Le pido que no gire la cabeza en busca de una mirada cómplice para certificar la locura que no tengo, que no me falte el respeto con su incrédula mirada. Vengo aquí por razones no del todo agradables y bajo cuestionables voluntades.

Los años no me permitían continuar con esta búsqueda, esta insoportable razón de seguir esta travesía, porque ya no puedo. Pero cuando los encontré, hace un tiempo en este lugar, todo se resolvió en un instante.

Debo confesarle, con miedo y con absoluta tristeza, que el Relojito que usted conoció ya no existe. Y que esta libreta que tengo en mi mano será, después de todo, la única responsable y la única guía que tendrá usted para continuar con lo que hace mucho tiempo comenzó Taurelle.

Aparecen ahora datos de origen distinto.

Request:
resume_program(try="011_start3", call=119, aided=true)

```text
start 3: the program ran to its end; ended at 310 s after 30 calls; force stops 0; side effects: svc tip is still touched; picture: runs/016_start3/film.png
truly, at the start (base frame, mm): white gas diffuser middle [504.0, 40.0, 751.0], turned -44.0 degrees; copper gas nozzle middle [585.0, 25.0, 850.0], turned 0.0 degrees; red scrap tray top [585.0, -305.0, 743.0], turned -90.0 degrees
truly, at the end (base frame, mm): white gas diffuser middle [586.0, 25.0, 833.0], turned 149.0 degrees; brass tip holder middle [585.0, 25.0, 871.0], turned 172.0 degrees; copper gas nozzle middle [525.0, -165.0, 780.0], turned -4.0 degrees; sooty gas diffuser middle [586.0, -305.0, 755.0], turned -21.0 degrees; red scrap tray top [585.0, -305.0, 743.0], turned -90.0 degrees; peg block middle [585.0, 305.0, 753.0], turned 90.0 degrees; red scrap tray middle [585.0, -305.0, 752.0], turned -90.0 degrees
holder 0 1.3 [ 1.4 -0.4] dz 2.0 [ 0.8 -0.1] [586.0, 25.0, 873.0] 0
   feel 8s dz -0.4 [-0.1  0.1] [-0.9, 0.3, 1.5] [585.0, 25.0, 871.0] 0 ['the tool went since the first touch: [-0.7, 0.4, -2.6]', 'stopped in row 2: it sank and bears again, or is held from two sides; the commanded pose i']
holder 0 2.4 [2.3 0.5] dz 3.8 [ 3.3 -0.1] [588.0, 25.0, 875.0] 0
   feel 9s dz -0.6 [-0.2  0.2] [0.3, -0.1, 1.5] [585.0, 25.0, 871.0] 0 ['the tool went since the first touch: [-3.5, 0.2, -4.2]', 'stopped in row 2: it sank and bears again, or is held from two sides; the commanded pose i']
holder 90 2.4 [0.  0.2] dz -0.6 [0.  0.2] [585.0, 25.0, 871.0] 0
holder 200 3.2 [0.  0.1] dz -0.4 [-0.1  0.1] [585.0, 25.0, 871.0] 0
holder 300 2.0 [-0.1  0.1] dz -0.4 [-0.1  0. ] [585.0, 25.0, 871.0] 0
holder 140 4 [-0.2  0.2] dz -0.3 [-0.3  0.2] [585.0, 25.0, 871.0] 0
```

Le transmito estas palabras a usted porque sé que, después de tantos años de búsqueda, al fin lo encontré y sé que en este momento no me va tomar seriamente, pero cuando sepa que su Relojito ha desaparecido de la faz de la tierra y cuando las dudas le carcoman la mente, tomará esta libreta y entenderá que después de todo este montículo de hojas asediado de ilegibles manchones de tinta será lo único verdadero en el mundo, y solo así entenderá que todos los hechos de la historia se repiten una y otra vez hasta el hartazgo. Y entonces sabrá a ciencia cierta que lo que usted no buscó, es acaso la única razón que mantiene girando al mundo.